Government health officials laud abstinence programs


WASHINGTON — A pair of officials with the U.S. Department of Health and Human Services defended abstinence education programs in a recent opinion piece—months after a Harvard study suggested the approach was ineffective. The goal of such programs is to delay teens' introduction to sexual activity, they wrote, noting that reliable statistics indicate that's exactly what it takes to reduce teen pregnancies.

Wade Horn, the assistant secretary for Children and Families within HHS, and Jeffrey Trimbath, director of abstinence education at the HHS' Administration for Children and Families, wrote "Another Reason for Abstinence," which was posted on the government's Children and Families Web site this summer.

They cite a recent study by the National Campaign to Prevent Teen Pregnancy which found that if teen-agers delay the onset of sexual activity and reduce the number of partners they have, they are much less likely to become pregnant or get someone pregnant compared to those who don't.

"By definition, abstinence education programs aim to do just that. Through education, mentoring, counseling and peer support, abstinence education services help teens delay the onset of sexual activity and reduce the number of sexual partners they have," Horn and Trimbath wrote.

The duo said more teens are adopting abstinence as their personal standard, and they used statistics from the U.S. Centers for Disease Control and Prevention to make their point.

"According to the CDC, the percentage of teens who report that they have had sex has decreased from 54 percent in the early 1990s, to 46 percent today," Horn and Trimbath wrote. "Just a few short years ago, a majority of teens did not practice abstinence. Now, a majority of teens are abstinent. It just so happens that these trends coincide with increased funding for abstinence education from Washington. Coincidence? We think not."


Increased funding
The George W. Bush administration has proposed historic increases in abstinence education, and the president has personally encouraged teen-agers to delay sexual activity, the HHS officials noted.

"Abstinence is the surest way and the only completely effective way to prevent unwanted pregnancies and sexually transmitted diseases," Bush said in a 2002 speech on welfare reform.

Horn and Trimbath also cited an HHS report from 2005 which found that teens who participated in federally funded abstinence programs showed an "increased awareness of the risks associated with teen sexual behavior and an increased acceptance of delaying sexual behavior."
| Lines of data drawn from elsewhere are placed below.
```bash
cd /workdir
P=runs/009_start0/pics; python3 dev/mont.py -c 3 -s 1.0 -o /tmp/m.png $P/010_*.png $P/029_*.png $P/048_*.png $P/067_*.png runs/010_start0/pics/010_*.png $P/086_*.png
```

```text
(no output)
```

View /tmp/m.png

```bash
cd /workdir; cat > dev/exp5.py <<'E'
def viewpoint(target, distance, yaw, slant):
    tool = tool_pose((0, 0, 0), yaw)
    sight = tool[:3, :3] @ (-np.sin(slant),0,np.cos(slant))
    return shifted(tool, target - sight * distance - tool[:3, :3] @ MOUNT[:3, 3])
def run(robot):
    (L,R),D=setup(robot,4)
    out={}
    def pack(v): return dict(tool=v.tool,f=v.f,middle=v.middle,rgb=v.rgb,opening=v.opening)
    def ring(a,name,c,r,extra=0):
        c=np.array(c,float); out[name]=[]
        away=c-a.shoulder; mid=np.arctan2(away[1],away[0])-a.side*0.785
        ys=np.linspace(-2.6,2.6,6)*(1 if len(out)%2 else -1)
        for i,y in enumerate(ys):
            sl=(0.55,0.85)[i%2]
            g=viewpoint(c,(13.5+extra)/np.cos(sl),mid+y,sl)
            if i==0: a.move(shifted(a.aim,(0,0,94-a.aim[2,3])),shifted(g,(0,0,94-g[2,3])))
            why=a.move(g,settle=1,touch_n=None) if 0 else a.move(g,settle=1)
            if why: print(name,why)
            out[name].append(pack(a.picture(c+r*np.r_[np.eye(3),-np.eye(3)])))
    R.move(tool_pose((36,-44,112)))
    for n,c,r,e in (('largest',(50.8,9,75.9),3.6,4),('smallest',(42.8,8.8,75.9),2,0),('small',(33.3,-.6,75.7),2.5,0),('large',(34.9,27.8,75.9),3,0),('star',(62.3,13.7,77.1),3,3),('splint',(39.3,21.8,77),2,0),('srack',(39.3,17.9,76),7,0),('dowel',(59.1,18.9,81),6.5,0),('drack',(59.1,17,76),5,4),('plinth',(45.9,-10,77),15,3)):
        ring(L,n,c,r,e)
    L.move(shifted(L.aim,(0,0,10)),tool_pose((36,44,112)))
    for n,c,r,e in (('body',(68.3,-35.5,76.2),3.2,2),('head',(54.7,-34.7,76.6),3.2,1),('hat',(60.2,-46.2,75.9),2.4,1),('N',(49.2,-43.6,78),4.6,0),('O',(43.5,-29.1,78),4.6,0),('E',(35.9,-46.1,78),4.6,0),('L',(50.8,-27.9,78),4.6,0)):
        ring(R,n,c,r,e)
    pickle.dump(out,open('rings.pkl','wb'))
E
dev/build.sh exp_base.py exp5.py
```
"Of course, more work needs to be done, but these results are promising," they wrote.


Others weigh in
Chuck Colson, founder of Prison Fellowship Ministries, wrote in his July 5 BreakPoint commentary that teens are much more likely to keep abstinence pledges when they rely on the power of the Holy Spirit and have the support of peers and family.

"True transformation requires God's enabling grace," Colson wrote. "And because of the way God created us to reflect the inherent relational nature of the Trinity, transformation happens best within the context of community."

Colson cited an op-ed piece by Christian author Lauren Winner that appeared in The New York Times in May in response to a Harvard study that said teen-agers' virginity pledges were ineffective. Winner urged Christians to rethink abstinence pledges and reconsider how they talk about sex in the church.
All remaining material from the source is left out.